Расставь томительные баржи
У берегов
Залогами вечерней маржи
Сырых лугов.
Пусть экипажи пьют попарно
Вино и кир,
Смывая время не бездарно
В осенний мир,
Пусть рыжий кот спорхнет с фальшборта
У эспланад,
Чтоб прогуляться без эскорта
В кругу менад.
Добавь упрямство метронома
Под стон гребцов
И с кровли проданного дома
Блеск изразцов,
И нас, случайных, среди public
В чужой земле,
Где на весу грустит кораблик
В церковной мгле.
ПЕРСЕИДЫ В НЕГЕВЕ
вот пять куколок лепидоптеры
и жасминовый куст небосвода
подобьем огневые потери
у пустынно-небесного брода
только чиркнет звезда и исчезнет
прожигая отрезок короткий
разверни же свой звездный учебник
на экран всемогущей коробки
где тот щит с боевым зазеркальем
где охрана громадного сада
что за умысел маниакальный
выдвигаться куда бы не надо
заглянуть мы по счастью успели
в этот миг развернувшийся косо
за плечами у кассиопеи
за скалой отвердевшего лесса
веришь пятнышкам рыжим родимым
образцам кантианского жанра
млечный путь поднимается дымом
неизвестно какого пожара
ДИВЕРТИСМЕНТ В БИРЮЗОВЫХ МАНТИЯХ
…Прилетит безумный вирус на армейском вертолете,
это время Уолсингэма – сознавайся, Уолсингэм.
Словно мало было горя нашей двинутой биоте
между рэповых симфоний и онлайновых поэм.
Воздымай повыше чашу за электоральный выбор,
за гуманный слом традиций, за простор речной волны.
Сделал выбор – тут же выпей, снова сделал – снова выпей,
мы не просто, мы по делу, делу Демона верны.
Входит Бродский в птичьей маске с желтым лейблом Сан-Мишеля,
у него на сердце тяжесть, в шевелюре два дрозда,
в черной торбе полбутылки асептического геля,
мини-томик Аретино, в круге на спине звезда.

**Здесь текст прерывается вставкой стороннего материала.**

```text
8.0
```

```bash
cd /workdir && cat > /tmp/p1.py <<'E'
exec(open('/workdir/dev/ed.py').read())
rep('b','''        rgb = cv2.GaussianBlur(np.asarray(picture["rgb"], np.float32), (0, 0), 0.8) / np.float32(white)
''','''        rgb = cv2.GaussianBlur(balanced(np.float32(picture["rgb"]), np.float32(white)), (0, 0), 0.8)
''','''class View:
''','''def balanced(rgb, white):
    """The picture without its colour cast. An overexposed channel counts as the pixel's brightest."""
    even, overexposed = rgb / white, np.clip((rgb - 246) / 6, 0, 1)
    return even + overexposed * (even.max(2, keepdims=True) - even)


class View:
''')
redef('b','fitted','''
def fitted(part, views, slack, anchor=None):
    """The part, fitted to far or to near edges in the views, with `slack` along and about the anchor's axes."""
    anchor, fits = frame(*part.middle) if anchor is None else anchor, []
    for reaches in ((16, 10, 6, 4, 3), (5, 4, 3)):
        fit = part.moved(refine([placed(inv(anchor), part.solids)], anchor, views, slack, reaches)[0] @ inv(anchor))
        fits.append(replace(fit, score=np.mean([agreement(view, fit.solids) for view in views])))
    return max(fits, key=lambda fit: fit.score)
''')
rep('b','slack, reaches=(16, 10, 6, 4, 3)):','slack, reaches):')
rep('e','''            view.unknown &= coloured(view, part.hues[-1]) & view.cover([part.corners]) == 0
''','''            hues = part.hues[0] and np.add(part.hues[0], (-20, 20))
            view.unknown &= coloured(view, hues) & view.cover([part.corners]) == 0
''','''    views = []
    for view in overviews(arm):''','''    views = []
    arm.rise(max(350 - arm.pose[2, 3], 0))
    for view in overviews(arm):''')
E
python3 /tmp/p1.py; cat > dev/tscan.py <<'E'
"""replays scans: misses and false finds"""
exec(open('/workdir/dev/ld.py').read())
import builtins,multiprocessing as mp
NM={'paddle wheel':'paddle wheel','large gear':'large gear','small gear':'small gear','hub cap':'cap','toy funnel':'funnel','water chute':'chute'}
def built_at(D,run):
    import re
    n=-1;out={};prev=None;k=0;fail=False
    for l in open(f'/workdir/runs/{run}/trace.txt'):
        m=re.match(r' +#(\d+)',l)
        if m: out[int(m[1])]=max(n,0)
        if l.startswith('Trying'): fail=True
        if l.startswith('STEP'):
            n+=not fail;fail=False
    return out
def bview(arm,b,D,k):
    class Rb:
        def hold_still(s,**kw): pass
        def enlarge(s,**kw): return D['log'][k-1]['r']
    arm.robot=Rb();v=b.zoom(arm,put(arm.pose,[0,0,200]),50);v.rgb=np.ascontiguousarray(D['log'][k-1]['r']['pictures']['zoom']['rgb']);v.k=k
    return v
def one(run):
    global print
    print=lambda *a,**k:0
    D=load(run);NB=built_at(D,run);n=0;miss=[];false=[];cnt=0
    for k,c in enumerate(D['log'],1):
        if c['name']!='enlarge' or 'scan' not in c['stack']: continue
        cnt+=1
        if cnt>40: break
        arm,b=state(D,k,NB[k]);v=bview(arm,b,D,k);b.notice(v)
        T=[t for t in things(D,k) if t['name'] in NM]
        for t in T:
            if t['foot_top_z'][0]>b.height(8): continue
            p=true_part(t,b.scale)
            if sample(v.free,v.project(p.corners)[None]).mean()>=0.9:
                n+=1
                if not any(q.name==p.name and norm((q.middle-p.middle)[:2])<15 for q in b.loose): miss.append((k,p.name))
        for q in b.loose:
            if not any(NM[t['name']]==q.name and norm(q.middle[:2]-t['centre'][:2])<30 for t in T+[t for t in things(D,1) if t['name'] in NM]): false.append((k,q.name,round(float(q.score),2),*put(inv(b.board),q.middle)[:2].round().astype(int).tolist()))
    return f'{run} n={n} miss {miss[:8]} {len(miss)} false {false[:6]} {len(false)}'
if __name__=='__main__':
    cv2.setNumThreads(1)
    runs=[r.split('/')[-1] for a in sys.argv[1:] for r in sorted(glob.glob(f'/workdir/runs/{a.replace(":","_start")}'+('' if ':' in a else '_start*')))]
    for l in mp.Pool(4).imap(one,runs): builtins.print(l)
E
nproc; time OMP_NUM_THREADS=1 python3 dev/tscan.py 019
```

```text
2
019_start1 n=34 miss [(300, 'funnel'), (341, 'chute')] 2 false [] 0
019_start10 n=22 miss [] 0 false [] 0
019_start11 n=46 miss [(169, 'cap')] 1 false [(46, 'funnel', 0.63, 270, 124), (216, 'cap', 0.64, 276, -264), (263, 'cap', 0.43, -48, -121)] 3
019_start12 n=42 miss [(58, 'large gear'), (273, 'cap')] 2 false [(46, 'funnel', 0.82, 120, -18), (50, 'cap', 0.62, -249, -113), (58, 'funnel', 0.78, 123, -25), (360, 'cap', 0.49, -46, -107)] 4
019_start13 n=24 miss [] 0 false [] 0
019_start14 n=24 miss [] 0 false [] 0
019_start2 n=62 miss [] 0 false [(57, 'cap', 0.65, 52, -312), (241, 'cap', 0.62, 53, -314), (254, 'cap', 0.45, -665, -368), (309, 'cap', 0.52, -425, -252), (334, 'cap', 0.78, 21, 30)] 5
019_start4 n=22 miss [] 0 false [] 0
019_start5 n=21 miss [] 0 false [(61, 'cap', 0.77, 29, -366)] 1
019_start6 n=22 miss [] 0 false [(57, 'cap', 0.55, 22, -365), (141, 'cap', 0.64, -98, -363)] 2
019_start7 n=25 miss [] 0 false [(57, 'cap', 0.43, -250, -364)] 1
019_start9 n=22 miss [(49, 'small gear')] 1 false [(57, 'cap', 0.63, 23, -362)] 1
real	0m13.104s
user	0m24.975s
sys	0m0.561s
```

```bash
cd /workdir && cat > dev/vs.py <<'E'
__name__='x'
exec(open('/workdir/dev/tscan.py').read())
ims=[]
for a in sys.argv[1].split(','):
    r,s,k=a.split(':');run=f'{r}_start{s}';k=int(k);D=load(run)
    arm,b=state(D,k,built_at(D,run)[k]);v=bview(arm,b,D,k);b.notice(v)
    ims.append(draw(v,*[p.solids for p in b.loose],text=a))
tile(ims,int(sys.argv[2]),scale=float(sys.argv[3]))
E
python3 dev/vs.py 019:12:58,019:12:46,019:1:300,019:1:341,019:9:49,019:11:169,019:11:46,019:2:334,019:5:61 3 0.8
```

Стол накрыт, товарищ Бродский, хрусталем одеты свечи,
никаких романтик – Пёрселл, в перерывах Моцарт, Гайдн.
Семь пятнадцать – нет, не поздно, сходу начинаем речи,
декламируй мерно, внятно, микрофона не ругай.
Где же мрачный председатель – инфракрасный луч в тоннеле,
наш заступник перед бездной, в туфлях Тютчева ходок?..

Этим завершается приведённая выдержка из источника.